Abstract
The aim of this paper is to analyse the way social gatherings are collaboratively accomplished in two highly different settings, routine mobile phone conversations, and a location-aware mobile game, through a single, sequentially ordered interactional device based on participants producing mutually ratified 'co-proximity events'. It starts from their doing 'co-localization work', that is, collaboratively establishing their locations, which provides them with opportunities to assess their mutual locations as some form of proximity. I show how such 'co-proximity events' achieved within talk-in-interaction enact the relevance of a future face-to-face encounter, and project an invitation to meet as a relevant 'next' in the interactional sequence. In the location-aware system, the game infrastructure and interfaces assume agency in the discovery of co-proximity, by providing players with opportunities to see the presence of their icons on a single map.

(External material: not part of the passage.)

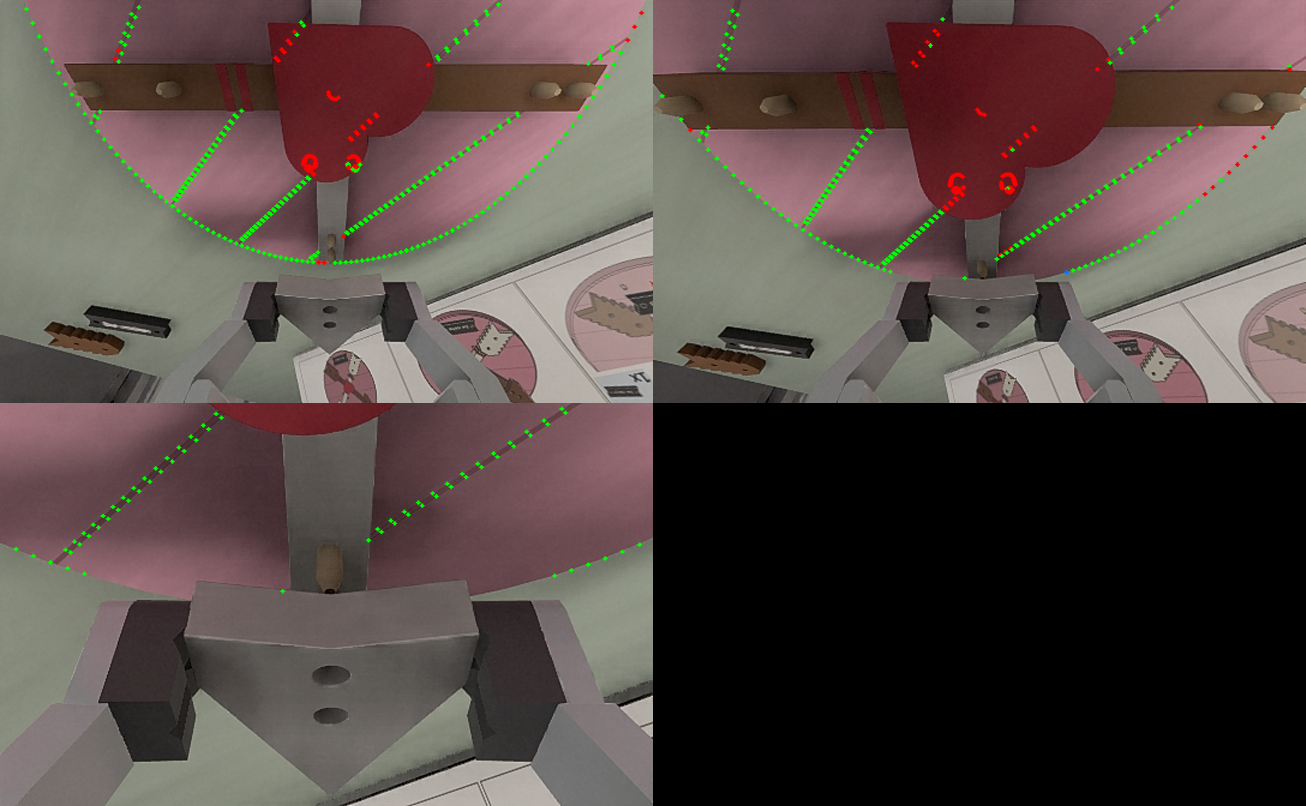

I show how players treat such a display as a form of mediated co-proximity, with the same interactional and sequential consequences as in mobile phone conversations. The sequence-sensitive interactional device I identify here allows the collaborative production of social encounters. It weaves mobility and sociality, proximity and hospitality, and can be argued to possess a wider anthropological significance.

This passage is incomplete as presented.